Browsers are used for a plethora of things, but a large chunk of Internet usage is media consumption. Google has slowly been adding features to Chrome to make the media streaming experience the best it can be for users. That's why earlier this year Chrome got a new media control tool to control currently playing audio and video right from the toolbar. Now, Google is looking to further enhance media playback on Chrome with the introduction of a "Media Feeds" feature so websites can make video recommendations.

Google Chrome Media Control tool
Google Chrome's media control tool.

A commit has just been merged on the Chromium Gerrit that adds a feature flag titled "Enables Media Feeds." The description of the flag reads "Enables the Media Feeds feature which allows us to fetch feeds of media 'items from websites that support the feature." So what exactly is this "Media Feed?"
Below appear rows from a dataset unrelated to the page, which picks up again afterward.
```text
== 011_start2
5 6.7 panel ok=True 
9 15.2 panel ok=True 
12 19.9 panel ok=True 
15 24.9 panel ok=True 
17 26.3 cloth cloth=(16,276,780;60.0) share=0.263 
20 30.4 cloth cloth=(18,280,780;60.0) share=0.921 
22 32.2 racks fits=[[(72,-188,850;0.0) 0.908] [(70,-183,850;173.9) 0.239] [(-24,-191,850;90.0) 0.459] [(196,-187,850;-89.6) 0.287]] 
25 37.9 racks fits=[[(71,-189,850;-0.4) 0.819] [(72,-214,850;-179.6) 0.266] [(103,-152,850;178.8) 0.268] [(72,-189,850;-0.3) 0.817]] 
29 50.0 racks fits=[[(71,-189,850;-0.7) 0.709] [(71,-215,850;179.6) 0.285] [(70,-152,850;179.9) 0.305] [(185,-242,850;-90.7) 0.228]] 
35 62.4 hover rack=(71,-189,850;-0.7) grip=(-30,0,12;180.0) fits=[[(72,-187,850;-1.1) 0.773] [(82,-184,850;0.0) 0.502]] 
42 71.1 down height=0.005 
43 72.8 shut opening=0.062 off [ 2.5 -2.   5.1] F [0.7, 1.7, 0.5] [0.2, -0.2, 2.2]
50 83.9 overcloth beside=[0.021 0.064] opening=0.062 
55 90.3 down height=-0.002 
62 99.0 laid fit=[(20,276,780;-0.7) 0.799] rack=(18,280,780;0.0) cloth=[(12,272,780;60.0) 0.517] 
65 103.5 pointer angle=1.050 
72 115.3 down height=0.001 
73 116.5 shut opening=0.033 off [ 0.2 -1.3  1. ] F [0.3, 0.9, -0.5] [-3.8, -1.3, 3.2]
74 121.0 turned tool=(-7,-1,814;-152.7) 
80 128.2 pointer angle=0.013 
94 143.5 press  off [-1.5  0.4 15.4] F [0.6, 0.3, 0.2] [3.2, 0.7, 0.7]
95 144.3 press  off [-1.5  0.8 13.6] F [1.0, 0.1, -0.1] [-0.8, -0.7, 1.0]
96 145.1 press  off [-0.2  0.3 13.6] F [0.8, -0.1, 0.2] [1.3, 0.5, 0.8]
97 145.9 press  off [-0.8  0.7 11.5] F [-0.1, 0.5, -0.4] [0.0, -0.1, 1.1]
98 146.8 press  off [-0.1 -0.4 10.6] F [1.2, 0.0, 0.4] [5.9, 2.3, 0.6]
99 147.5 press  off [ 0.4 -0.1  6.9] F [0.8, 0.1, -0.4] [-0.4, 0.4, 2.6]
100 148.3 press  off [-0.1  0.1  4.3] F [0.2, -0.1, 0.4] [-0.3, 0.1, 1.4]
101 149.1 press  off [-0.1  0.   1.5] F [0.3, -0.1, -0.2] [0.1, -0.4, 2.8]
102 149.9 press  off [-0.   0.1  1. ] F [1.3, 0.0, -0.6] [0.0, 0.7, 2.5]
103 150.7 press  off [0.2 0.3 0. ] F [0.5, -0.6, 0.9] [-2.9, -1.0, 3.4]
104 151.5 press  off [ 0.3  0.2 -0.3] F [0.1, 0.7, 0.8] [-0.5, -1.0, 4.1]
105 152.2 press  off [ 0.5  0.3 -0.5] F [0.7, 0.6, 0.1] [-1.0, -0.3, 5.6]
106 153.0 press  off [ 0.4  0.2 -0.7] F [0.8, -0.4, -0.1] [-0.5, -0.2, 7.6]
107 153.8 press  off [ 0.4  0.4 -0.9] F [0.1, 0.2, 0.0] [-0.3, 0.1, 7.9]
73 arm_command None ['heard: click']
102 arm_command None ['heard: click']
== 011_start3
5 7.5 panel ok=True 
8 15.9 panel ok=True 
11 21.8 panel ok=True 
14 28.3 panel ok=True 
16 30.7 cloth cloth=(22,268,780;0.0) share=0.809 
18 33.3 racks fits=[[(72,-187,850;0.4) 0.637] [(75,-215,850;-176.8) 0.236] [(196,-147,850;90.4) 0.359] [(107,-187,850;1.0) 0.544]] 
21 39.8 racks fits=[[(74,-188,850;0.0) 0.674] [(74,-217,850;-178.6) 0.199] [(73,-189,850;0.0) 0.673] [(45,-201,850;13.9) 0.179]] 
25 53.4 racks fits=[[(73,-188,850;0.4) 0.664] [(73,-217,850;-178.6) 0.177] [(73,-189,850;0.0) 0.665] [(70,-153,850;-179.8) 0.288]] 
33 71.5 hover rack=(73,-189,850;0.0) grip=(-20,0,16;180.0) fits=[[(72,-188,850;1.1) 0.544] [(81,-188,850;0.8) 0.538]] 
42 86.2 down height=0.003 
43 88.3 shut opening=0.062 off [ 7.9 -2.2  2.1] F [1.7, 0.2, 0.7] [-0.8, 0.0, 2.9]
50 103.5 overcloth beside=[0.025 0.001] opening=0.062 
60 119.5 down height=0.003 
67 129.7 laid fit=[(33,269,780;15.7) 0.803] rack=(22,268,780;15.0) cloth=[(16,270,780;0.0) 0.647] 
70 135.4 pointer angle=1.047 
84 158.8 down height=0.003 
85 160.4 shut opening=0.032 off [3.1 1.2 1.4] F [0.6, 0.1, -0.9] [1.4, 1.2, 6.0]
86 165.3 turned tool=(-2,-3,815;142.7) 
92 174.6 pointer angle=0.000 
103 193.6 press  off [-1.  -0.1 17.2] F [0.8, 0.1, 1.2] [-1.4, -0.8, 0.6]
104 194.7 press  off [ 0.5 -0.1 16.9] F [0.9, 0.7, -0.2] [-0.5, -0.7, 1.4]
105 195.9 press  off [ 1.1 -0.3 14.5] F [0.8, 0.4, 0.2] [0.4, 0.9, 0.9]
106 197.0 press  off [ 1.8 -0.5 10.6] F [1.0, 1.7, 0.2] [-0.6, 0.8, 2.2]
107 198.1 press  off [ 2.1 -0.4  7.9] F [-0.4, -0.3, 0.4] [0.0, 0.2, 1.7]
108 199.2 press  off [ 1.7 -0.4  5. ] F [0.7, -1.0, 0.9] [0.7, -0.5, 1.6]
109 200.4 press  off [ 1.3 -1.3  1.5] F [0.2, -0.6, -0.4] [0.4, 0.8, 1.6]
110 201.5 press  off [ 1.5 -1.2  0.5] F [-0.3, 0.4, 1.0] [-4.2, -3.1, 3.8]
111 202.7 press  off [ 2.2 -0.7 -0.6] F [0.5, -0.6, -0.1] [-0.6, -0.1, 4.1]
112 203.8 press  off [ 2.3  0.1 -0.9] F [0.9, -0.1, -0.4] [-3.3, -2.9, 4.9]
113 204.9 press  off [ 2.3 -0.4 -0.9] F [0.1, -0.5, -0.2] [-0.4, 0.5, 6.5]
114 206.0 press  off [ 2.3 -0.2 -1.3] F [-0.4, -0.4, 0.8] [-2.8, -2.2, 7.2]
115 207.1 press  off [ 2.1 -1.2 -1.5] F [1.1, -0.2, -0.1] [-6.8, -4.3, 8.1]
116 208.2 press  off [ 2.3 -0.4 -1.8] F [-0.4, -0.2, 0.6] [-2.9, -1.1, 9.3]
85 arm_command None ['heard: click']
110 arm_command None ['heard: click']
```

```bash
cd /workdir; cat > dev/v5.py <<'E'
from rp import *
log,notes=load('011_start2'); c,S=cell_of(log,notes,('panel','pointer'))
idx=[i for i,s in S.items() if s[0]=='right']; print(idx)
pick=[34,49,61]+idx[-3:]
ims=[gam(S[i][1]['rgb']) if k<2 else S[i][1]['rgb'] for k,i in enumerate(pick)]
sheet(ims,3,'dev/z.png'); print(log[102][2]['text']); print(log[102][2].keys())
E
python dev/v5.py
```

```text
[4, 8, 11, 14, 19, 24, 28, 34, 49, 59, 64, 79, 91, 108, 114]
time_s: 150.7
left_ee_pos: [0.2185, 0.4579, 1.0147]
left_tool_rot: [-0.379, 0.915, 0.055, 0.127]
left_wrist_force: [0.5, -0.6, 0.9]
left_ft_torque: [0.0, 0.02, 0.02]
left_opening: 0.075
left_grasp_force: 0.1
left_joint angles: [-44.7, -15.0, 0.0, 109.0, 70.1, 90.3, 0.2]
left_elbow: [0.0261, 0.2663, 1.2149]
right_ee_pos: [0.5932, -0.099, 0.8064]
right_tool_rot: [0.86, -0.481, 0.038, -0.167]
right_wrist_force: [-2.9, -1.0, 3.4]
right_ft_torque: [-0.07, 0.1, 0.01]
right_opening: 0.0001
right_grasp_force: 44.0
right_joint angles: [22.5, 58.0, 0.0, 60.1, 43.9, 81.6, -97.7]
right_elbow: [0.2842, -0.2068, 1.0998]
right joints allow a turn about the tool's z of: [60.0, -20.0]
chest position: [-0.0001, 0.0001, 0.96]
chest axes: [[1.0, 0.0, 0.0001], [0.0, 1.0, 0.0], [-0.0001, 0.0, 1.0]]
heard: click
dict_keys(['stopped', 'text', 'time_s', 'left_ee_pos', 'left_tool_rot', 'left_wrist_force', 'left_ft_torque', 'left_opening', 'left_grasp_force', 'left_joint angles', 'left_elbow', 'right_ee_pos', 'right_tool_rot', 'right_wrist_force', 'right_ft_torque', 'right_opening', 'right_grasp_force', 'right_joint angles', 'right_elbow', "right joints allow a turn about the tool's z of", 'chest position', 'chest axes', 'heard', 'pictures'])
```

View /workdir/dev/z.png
Essentially, the Media Feed is a way for websites that provide video content to create a feed of recommended videos. Think about how streaming sites like Netflix and YouTube always have recommended videos for you to watch next. The Media Feed would be based on whatever the website wants it to be, and it will be displayed in the browser similar to the aforementioned media controls.

Google is providing an API for websites that will allow them to tie into this feature. If a website supports Media Feeds, it can tell the Chrome user it has a feed, recommend relevant content, recommend content to "continue watching," and recommend content to "play next." All three of those recommendations have a different use case. Relevant content can get the user started watching something, "continue watching" is for content that the user has already started to watch, and "play next" is for content to watch after a video has ended.

Media Feeds are currently limited to video content, so no music or podcasts. The flag can be enabled at chrome://flags#enable-media-feeds on all Chrome platforms except Android. The feature is currently in the latest Canary builds so it'll take a while for it to make its way to the latest Stable releases. Even so, it won't be super useful until websites support it, but this could be a handy media feature in the future.